米軍基地の存在は今の日本、とりわけ数多くの基地を抱える沖縄に残る最もシリアスな問題の一つである。敗戦を機に日本はその軍事力を放棄し代わりに米軍が居座る事で皮肉にも軍事的な抑止力が機能して平和を保っているという状態だが、反米極左プロ市民が湧いているせいで、ことさら沖縄の米軍基地の事を話そうとするとヒステリックな被害者感情的な言説が国内外に溢れていて事の本質に迫れない。
それじゃ自分の目で沖縄にある米軍基地を見てやろうじゃないかと思ってまず訪れたのは基地移転問題などでも度々名前にあがる「普天間飛行場」を擁する宜野湾市にある「嘉数高台公園」。

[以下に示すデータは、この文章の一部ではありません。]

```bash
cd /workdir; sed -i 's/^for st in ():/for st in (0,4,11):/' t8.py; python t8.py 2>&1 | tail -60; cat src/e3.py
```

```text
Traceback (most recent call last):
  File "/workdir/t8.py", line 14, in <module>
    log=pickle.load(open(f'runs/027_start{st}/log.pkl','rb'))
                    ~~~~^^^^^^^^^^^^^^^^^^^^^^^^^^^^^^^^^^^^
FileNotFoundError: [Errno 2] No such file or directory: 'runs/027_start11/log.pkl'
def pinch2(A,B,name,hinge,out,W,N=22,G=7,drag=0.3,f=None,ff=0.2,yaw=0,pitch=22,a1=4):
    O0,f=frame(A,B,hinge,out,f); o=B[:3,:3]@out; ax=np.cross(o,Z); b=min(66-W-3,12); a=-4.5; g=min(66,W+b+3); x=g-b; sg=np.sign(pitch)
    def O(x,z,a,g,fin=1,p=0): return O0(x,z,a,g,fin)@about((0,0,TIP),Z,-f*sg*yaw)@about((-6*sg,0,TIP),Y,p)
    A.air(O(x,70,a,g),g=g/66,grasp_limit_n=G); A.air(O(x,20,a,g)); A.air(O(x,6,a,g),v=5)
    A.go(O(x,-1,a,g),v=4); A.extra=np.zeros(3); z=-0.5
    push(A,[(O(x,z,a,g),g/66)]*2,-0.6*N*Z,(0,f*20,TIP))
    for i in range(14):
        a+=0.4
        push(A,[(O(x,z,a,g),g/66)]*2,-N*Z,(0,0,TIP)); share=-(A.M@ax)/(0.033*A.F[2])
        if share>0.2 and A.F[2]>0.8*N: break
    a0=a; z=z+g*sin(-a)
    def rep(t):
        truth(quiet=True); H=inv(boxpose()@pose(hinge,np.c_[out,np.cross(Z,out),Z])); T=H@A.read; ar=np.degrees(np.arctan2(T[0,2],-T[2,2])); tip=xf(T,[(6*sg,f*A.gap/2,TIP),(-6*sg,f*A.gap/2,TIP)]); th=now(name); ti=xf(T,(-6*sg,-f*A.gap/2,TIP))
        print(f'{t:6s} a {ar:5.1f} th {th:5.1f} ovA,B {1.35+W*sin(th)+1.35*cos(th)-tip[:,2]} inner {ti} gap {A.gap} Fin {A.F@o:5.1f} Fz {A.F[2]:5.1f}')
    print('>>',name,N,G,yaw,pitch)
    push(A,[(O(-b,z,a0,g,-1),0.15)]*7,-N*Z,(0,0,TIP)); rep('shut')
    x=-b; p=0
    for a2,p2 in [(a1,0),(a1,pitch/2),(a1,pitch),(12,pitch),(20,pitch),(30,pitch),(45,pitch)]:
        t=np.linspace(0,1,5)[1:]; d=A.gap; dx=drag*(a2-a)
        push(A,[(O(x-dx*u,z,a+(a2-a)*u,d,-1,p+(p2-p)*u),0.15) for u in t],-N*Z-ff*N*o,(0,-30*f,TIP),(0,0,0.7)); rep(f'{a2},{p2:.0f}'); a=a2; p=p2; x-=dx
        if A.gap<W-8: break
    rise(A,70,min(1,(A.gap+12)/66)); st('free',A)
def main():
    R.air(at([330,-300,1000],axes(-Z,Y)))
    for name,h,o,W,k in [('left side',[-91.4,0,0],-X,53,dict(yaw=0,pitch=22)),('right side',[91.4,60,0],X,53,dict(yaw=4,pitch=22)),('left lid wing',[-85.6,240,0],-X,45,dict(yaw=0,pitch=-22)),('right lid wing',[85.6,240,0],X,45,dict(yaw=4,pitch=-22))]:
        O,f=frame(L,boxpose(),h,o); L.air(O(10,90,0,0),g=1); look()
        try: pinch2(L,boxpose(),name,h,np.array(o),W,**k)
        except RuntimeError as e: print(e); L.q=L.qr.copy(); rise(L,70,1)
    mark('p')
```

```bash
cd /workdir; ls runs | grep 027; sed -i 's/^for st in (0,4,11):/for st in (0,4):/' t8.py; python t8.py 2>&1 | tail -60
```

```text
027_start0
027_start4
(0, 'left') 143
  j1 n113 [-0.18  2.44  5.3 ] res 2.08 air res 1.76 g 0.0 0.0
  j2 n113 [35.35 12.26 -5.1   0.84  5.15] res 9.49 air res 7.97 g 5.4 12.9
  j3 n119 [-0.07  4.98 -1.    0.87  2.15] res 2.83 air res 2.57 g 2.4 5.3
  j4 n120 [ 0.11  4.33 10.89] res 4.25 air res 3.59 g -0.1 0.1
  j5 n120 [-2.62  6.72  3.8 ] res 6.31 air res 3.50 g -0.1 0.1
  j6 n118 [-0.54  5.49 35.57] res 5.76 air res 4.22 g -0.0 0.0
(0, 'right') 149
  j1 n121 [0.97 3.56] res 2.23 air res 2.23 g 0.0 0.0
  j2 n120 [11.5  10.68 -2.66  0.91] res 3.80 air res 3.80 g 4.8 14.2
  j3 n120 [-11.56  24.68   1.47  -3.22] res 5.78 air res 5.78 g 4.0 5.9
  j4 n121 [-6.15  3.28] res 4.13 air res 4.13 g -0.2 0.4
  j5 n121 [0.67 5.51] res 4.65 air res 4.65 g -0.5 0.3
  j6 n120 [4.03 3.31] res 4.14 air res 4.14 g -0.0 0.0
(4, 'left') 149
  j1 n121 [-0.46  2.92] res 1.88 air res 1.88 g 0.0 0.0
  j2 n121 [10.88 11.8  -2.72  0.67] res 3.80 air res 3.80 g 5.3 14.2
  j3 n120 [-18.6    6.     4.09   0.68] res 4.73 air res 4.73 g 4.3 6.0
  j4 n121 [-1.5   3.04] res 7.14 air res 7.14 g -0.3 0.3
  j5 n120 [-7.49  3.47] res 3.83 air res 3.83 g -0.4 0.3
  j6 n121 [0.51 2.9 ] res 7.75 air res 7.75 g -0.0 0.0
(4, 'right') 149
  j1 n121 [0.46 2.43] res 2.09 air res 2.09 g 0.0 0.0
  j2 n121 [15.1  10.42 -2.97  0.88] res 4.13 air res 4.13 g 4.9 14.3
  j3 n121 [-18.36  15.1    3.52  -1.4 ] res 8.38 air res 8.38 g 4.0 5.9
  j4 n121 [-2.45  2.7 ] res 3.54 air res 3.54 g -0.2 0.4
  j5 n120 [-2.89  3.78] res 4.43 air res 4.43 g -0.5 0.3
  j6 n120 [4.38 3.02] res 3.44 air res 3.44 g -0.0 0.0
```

この公園の展望台から普天間飛行場が一望出来、さらに戦時中には激戦地でありトーチカや地下壕の残骸が今も見られるという生々しい戦跡でもあるのだ。
その公園を訪れると近所の子供が普通に野球していたりと平和そのものな光景でしかない訳だが、のっけから「世界人類が平和でありますように」のポールが立っていたりしてチョイチョイ香ばしいエキスが垣間見える。白光真宏会が建てたやつですね。
さらには駐車場のある電柱にはこんな看板まで貼られていた。「共産党の躍進で米国・財界にモノいえる政治を」米軍による支配の象徴といってもいい普天間飛行場を目の前にして、こうした政治的主張が見られるのはさすが基地の街らしい風景。
嘉数高台公園という名前だけあって公園内に高台がありその頂上には地球儀を模した展望台がデーンと建っている。
その展望台目がけて目の前の大階段をひたすらまっすぐ登っていく事になる。見ての通り結構な高さである。
その階段の足元には何やら大事そうに保存されたコンクリート壁が置かれている。これも沖縄戦の激しさを物語る物証の一つだ。
沖縄戦の激戦地だった嘉数では日米両軍の銃砲弾が街中に飛び交っていた。ここにあるのはその当時の銃痕が大量に残されたコンクリート壁である。
大階段を途中まで登っていくと日本軍がかつて立てこもっていた陣地壕の一つがある。親切に案内板も置かれているのですぐに分かる。
階段から外れた高台の斜面沿いに陣地壕の入口が現れる。沖縄戦の最中、上陸する米軍をここで迎え撃つ為に日本軍は沢山の陣地壕を掘り抵抗を続けた。
嘉数高台は「第七〇高地」と呼ばれ、嘉数の戦いによって痛手を受けた米軍はその後の掃討作戦を火炎放射器を使って洞窟陣地を焼き払う「馬乗り戦法」に重点を置くように変えた。
米軍に「死の罠」と呼ばれ恐れられた陣地壕の一つ。ここは自然壕となっている。火力で米軍に劣る日本軍は陣地壕からの奇襲作戦で沢山の米兵を討った。
先程の大階段を上り詰めるとその正面に展望台が現れる。かつての沖縄戦における激戦地は現在も今も日本が突き付けられている現実と平和について考える場になっている。